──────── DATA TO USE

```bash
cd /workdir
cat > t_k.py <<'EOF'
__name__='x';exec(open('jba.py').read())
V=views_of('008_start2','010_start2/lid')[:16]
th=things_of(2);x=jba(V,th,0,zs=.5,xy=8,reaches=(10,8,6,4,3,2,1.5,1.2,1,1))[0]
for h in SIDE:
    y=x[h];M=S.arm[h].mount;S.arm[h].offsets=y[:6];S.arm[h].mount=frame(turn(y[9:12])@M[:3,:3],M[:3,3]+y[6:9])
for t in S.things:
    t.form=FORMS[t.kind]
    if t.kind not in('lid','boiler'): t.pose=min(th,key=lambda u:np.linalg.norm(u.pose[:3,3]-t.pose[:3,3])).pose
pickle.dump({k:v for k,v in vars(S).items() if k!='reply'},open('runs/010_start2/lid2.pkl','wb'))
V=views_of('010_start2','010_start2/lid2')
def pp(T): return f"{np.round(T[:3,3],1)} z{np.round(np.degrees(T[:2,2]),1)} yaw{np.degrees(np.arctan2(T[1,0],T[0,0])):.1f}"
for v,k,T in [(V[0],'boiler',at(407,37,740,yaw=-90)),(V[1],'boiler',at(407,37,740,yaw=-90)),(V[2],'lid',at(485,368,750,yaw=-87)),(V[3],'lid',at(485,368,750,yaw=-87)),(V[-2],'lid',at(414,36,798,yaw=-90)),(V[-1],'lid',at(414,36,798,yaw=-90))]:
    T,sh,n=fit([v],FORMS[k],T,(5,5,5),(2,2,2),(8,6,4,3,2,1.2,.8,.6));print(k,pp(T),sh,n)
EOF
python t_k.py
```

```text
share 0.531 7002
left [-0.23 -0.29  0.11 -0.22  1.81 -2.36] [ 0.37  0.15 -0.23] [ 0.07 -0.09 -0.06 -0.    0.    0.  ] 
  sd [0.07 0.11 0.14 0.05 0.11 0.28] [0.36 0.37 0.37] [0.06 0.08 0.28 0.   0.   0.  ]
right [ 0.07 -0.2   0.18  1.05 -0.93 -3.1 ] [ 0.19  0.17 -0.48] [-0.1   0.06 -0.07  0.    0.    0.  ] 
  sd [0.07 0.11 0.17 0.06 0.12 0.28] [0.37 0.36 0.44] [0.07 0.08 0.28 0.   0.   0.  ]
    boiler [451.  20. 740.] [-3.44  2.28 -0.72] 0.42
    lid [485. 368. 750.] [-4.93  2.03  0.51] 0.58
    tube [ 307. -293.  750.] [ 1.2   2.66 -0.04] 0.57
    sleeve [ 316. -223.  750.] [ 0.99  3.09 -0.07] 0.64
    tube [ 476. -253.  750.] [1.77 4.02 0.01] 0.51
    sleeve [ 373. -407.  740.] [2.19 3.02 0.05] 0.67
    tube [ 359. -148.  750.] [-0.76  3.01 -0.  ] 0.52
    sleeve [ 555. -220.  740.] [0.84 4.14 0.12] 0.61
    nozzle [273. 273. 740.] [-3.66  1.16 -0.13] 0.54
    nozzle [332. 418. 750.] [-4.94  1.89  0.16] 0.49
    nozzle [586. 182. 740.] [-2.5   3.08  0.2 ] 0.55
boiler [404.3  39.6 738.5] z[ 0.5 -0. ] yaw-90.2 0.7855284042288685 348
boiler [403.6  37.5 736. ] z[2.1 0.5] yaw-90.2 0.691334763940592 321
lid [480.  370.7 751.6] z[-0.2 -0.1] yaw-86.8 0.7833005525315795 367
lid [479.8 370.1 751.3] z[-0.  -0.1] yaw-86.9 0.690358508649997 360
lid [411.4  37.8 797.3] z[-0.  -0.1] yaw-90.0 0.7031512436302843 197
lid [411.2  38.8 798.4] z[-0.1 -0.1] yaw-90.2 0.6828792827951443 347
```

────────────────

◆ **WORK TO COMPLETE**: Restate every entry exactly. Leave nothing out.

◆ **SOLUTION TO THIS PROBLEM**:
```bash
cd /workdir
cat > t_k.py <<'EOF'
__name__='x';exec(open('jba.py').read())
V=views_of('008_start2','010_start2/lid')[:16]
th=things_of(2);x=jba(V,th,0,zs=.5,xy=8,reaches=(10,8,6,4,3,2,1.5,1.2,1,1))[0]
for h in SIDE:
    y=x[h];M=S.arm[h].mount;S.arm[h].offsets=y[:6];S.arm[h].mount=frame(turn(y[9:12])@M[:3,:3],M[:3,3]+y[6:9])
for t in S.things:
    t.form=FORMS[t.kind]
    if t.kind not in('lid','boiler'): t.pose=min(th,key=lambda u:np.linalg.norm(u.pose[:3,3]-t.pose[:3,3])).pose
pickle.dump({k:v for k,v in vars(S).items() if k!='reply'},open('runs/010_start2/lid2.pkl','wb'))
V=views_of('010_start2','010_start2/lid2')
def pp(T): return f"{np.round(T[:3,3],1)} z{np.round(np.degrees(T[:2,2]),1)} yaw{np.degrees(np.arctan2(T[1,0],T[0,0])):.1f}"
for v,k,T in [(V[0],'boiler',at(407,37,740,yaw=-90)),(V[1],'boiler',at(407,37,740,yaw=-90)),(V[2],'lid',at(485,368,750,yaw=-87)),(V[3],'lid',at(485,368,750,yaw=-87)),(V[-2],'lid',at(414,36,798,yaw=-90)),(V[-1],'lid',at(414,36,798,yaw=-90))]:
    T,sh,n=fit([v],FORMS[k],T,(5,5,5),(2,2,2),(8,6,4,3,2,1.2,.8,.6));print(k,pp(T),sh,n)
EOF
python t_k.py
```

```text
share 0.531 7002
left [-0.23 -0.29  0.11 -0.22  1.81 -2.36] [ 0.37  0.15 -0.23] [ 0.07 -0.09 -0.06 -0.    0.    0.  ] 
  sd [0.07 0.11 0.14 0.05 0.11 0.28] [0.36 0.37 0.37] [0.06 0.08 0.28 0.   0.   0.  ]
right [ 0.07 -0.2   0.18  1.05 -0.93 -3.1 ] [ 0.19  0.17 -0.48] [-0.1   0.06 -0.07  0.    0.    0.  ] 
  sd [0.07 0.11 0.17 0.06 0.12 0.28] [0.37 0.36 0.44] [0.07 0.08 0.28 0.   0.   0.  ]
    boiler [451.  20. 740.] [-3.44  2.28 -0.72] 0.42
    lid [485. 368. 750.] [-4.93  2.03  0.51] 0.58
    tube [ 307. -293.  750.] [ 1.2   2.66 -0.04] 0.57
    sleeve [ 316. -223.  750.] [ 0.99  3.09 -0.07] 0.64
    tube [ 476. -253.  750.] [1.77 4.02 0.01] 0.51
    sleeve [ 373. -407.  740.] [2.19 3.02 0.05] 0.67
    tube [ 359. -148.  750.] [-0.76  3.01 -0.  ] 0.52
    sleeve [ 555. -220.  740.] [0.84 4.14 0.12] 0.61
    nozzle [273. 273. 740.] [-3.66  1.16 -0.13] 0.54
    nozzle [332. 418. 750.] [-4.94  1.89  0.16] 0.49
    nozzle [586. 182. 740.] [-2.5   3.08  0.2 ] 0.55
boiler [404.3  39.6 738.5] z[ 0.5 -0. ] yaw-90.2 0.7855284042288685 348
boiler [403.6  37.5 736. ] z[2.1 0.5] yaw-90.2 0.691334763940592 321
lid [480.  370.7 751.6] z[-0.2 -0.1] yaw-86.8 0.7833005525315795 367
lid [479.8 370.1 751.3] z[-0.  -0.1] yaw-86.9 0.690358508649997 360
lid [411.4  37.8 797.3] z[-0.  -0.1] yaw-90.0 0.7031512436302843 197
lid [411.2  38.8 798.4] z[-0.1 -0.1] yaw-90.2 0.6828792827951443 347
```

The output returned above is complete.